小男孩看向他,“大哥哥,他们是在追你吗?”
“是。”红衣少年捏着鼻子,眼睛一闭,闪身进了最里面的隔间。地上全是污秽,无处下脚,他顾不上那么多,站到最角落,紧紧的将自己敷在墙上,恨不能嵌在里面才好。
外面响起吱吱嘎嘎的开窗声,开窗的人似乎力气很小,半天才推开,过了没几秒隔间门也被打开,红衣少年心里咯噔一声,腿一软,跌坐在地。
“别怕是我。”刚刚那个小男孩揭开他捂着眼睛的双手。
正在这时,外面响起嘈杂的脚步声,那些持枪人找进来了。
“你再往里缩一缩。”小男孩压低声音道。
红衣少年闻言照做,向他投去感激的一瞥,可不想那小孩却主动把门打开了,他的心猛地一沉。

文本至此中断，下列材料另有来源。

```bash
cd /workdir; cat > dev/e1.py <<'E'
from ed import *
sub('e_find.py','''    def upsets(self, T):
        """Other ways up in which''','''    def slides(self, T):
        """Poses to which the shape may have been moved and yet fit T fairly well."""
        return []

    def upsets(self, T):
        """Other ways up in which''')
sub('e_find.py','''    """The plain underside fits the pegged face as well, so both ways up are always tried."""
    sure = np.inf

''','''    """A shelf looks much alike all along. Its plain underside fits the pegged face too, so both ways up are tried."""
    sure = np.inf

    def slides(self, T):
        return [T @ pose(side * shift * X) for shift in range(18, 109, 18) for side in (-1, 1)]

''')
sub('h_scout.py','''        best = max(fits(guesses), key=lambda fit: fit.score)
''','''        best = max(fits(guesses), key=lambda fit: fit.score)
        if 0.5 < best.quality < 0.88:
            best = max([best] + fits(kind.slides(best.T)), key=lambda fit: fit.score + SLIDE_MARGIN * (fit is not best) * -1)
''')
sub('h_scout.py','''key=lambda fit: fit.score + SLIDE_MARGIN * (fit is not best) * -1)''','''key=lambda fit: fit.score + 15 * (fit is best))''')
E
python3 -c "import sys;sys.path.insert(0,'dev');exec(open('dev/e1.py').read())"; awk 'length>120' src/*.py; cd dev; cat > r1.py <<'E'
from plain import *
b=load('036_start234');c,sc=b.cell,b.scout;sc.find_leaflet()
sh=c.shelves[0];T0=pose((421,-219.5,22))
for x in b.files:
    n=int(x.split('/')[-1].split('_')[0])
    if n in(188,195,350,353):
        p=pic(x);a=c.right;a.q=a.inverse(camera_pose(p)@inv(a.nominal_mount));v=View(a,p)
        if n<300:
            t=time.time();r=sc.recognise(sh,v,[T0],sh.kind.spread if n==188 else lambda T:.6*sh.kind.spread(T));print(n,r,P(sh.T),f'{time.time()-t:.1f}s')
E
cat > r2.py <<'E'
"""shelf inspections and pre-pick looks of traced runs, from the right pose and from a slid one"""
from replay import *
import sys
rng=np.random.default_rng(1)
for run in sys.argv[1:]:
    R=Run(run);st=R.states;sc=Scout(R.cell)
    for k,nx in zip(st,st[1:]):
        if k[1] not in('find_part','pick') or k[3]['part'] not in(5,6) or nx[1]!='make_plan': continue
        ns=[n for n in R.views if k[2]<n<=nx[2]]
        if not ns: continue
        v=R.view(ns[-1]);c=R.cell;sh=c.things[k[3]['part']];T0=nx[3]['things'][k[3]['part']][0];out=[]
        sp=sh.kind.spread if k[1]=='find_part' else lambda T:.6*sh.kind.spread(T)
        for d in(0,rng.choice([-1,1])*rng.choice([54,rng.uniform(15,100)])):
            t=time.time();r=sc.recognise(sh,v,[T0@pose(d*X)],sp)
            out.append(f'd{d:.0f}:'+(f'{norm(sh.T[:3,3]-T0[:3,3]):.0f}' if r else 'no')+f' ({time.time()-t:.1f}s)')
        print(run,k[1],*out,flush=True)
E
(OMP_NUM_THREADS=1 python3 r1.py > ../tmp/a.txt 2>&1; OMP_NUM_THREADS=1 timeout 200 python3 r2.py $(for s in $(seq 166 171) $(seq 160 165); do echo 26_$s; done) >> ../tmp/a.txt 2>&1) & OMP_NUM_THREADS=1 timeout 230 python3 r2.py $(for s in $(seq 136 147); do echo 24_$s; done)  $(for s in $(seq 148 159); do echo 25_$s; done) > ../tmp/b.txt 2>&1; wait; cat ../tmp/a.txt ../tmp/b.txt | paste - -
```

“喂,小鬼,有没有看到一个比你高半个头的红衣少年躲进来了?”为首的一个军装大叔捏着鼻子、用手挥着纷纷扬扬的苍蝇,站在厕所门口,看着满地污秽,步子迈的很犹豫。
“看到了,”小孩指了指窗户,“他从窗户逃走了”。
“妈的,追!”三个警卫退了出去。
目送那些人走远,小孩眨巴着眼回头看地上那个瑟缩的身影,“大哥哥,没事了。”
“谢谢你,”红衣少年扶着墙,好半天才站起来,长长的舒了一口气,一颗悬着的心终于落回肚子里,原始的生理需求开始叫嚣,他摸摸胀胀的小肚子,拉开裤子拉链就地上了个厕所。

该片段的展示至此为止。